Some bishops have argued that priests who don’t belong to their diocese do not need to be reported, even though they worked within the diocese.  This is the strategy adopted by San Jose Bishop Patrick McGrath who reported that his diocese had only 15 such priests even though an independent investigation found an additional 18 priests.  McGrath argues he wasn’t required to report those priests because they belonged to religious orders and weren’t under the authority of the diocesan bishop.  That’s just not true.  In order to work as a priest in any geographical location in the United States, the priest, whether religious order or diocesan, must receive faculties (permission) from the bishop himself.  That makes the bishop responsible for him.

The Archdioceses of Los Angeles and San Francisco have significantly under reported the number of priests who’ve been accused of sexual abuse of a minor as well.  They are not the only ones.  The Diocese of Oakland in 2004 released a list of 24 credibly accused priests, and an investigation by this news organization in 2008 reported that 64 priests who had served in the East Bay had been accused of sexual abuse, either while working within the Oakland Diocese or at another outside the area.  One of the most egregious abusers on the list is Stephen Kiesle, a priest who was placed on three year’s probation in 1978 for molesting two boys at Our Lady of the Rosary in Union City and was later arrested and charged with molesting three girls at Santa Paula in Fremont in the late 1960s and early 1970s. He was was allowed to continue serving in a number of Bay Area parishes and ministries until the mid-1980s before being defrocked in 1987. He was sentenced in 2004 to six years in prison for abusing a 15-year old girl.

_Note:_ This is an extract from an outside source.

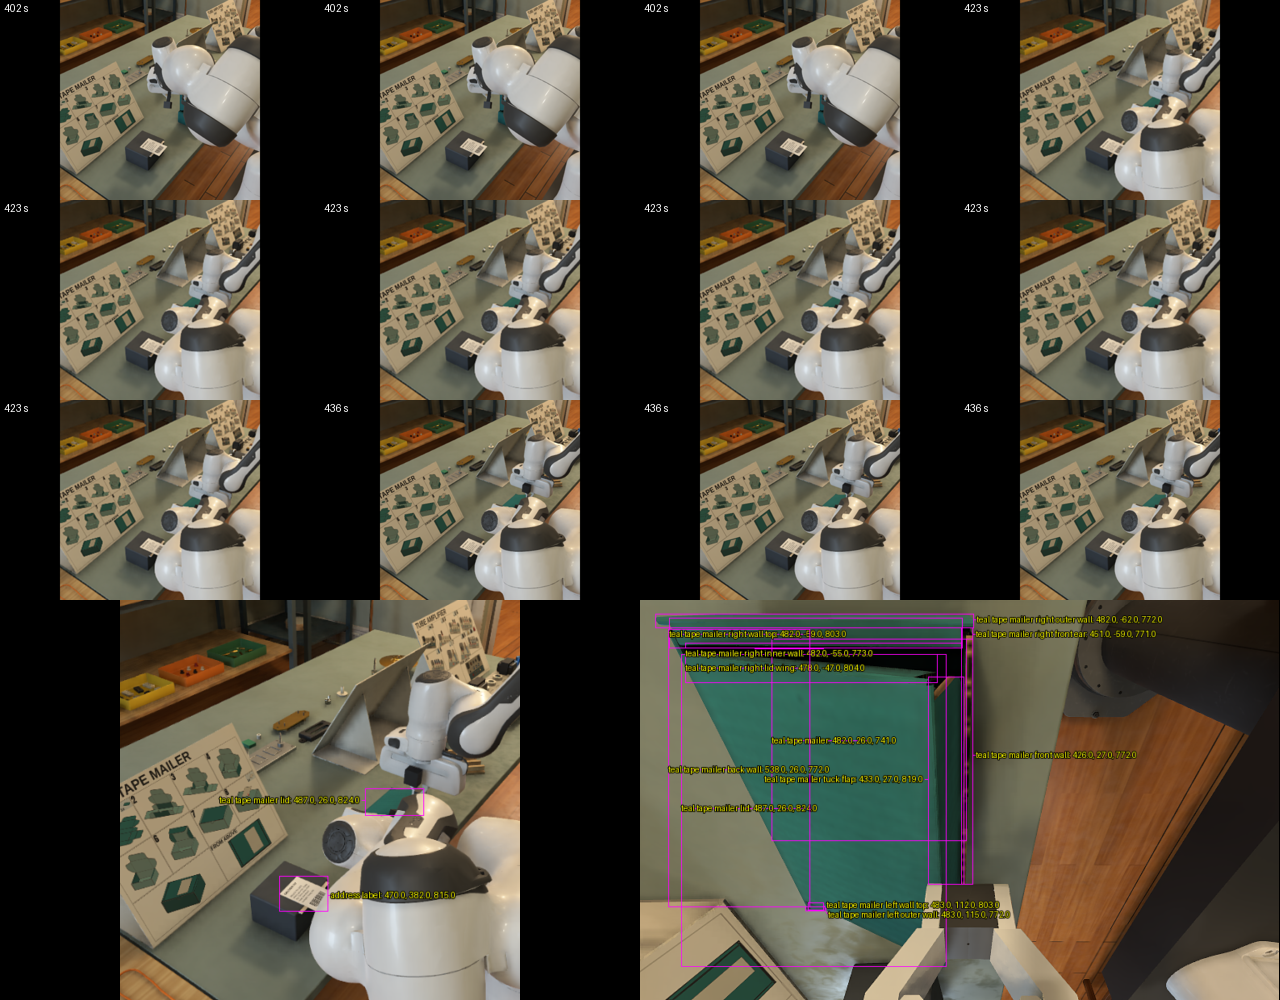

New on the list is Milton Eggerling, a priest who was accused of sexually abusing a boy in Austin, Texas, from 1973 to 1978. Before leaving for Texas, Eggerling was at Corpus Christi in Piedmont. He returned to Oakland in 1980 and later worked at the San Jose Diocese and at St. Patrick’s Church in Rodeo. He died in 2008. Anthony Rodrigue of the Dominican order served at St. Albert’s Priory in Oakland but was not named as an abuser by the Oakland diocese in 2004 despite having been sentenced in 1998 to 10 years in prison for abusing youth in Southern California before he came to the East Bay.

While many of the Catholic dioceses in California have told the press that they are actively reviewing their files in order to publish accurate lists of priests accused of sexual abuse, it is highly unlikely that any of the dioceses can be trusted to disclose complete lists.

It’s time for the California Attorney General to initiate a state-wide investigation of each and every archdiocese and diocese.  Courageous survivors have waited too long and been lied to all too often for anything short of full disclosure and a reckoning in the criminal and civil court systems.